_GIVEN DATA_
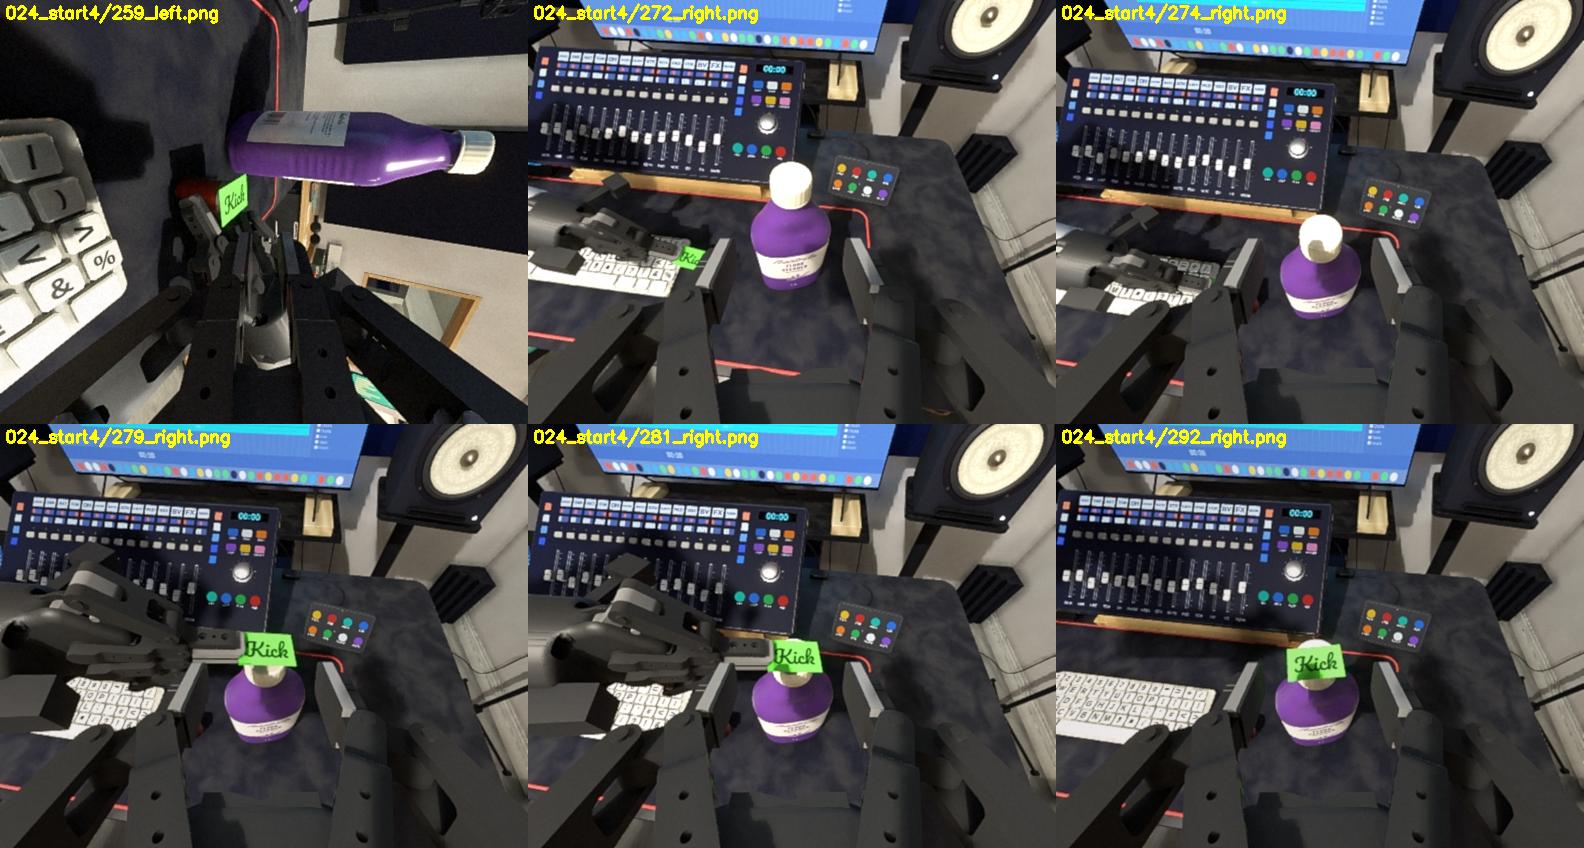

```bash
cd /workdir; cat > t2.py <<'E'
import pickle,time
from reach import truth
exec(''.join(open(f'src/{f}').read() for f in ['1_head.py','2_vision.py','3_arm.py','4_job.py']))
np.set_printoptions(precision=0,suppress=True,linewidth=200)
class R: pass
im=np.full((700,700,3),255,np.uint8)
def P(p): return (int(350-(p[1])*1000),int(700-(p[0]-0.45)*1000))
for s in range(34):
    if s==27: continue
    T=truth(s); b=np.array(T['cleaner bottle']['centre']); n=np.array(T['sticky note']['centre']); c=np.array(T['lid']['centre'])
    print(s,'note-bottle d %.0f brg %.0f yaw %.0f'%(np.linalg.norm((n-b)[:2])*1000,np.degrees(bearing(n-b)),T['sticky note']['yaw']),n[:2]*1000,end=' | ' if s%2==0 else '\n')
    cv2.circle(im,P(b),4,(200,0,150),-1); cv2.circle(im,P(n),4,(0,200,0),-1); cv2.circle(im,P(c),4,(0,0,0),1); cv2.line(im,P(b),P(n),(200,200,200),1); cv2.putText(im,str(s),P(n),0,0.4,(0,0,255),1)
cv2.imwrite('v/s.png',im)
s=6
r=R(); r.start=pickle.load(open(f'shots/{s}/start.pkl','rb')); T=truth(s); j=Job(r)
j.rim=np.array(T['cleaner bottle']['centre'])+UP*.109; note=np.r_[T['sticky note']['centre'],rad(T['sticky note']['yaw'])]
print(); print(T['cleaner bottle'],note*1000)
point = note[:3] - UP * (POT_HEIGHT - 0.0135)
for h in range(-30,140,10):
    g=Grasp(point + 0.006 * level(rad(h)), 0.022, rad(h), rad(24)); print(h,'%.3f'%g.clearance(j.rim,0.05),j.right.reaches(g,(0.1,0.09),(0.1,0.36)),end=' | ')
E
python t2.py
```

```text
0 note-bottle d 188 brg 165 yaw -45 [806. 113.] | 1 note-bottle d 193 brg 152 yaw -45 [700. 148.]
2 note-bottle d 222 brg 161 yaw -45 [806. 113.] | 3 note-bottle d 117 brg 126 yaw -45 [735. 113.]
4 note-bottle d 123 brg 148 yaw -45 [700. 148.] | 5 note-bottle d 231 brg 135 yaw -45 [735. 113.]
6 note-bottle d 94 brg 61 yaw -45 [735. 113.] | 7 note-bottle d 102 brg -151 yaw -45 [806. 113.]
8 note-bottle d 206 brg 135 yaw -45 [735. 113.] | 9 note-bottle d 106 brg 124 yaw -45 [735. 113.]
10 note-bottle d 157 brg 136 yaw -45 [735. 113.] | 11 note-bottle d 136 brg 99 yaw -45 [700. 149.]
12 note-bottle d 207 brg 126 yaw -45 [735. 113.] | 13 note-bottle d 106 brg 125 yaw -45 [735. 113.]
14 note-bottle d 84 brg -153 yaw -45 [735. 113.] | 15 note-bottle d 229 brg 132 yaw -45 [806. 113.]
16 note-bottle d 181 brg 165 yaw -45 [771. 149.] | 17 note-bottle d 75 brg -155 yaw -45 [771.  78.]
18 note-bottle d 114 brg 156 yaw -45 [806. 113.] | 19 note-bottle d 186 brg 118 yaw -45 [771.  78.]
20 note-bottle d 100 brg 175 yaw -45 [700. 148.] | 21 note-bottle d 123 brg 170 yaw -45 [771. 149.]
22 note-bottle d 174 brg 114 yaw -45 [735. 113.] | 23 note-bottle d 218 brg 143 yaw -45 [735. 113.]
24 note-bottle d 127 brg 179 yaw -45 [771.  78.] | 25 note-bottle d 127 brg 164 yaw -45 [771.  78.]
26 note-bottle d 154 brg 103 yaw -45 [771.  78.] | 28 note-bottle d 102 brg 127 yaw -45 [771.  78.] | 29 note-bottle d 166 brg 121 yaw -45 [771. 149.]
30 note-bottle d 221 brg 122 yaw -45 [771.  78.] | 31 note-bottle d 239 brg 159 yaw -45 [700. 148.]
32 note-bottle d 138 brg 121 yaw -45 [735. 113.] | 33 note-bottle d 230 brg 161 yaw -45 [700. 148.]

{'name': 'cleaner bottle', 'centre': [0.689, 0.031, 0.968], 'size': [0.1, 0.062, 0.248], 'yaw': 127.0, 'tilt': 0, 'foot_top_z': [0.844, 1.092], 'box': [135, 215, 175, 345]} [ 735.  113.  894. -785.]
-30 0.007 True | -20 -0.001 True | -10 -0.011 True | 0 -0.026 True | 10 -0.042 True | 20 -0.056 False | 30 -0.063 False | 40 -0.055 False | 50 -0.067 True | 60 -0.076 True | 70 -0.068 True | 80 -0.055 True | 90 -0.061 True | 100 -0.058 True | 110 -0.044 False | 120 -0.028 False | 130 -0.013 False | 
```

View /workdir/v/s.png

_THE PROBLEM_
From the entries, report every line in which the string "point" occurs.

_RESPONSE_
point = note[:3] - UP * (POT_HEIGHT - 0.0135)
    g=Grasp(point + 0.006 * level(rad(h)), 0.022, rad(h), rad(24)); print(h,'%.3f'%g.clearance(j.rim,0.05),j.right.reaches(g,(0.1,0.09),(0.1,0.36)),end=' | ')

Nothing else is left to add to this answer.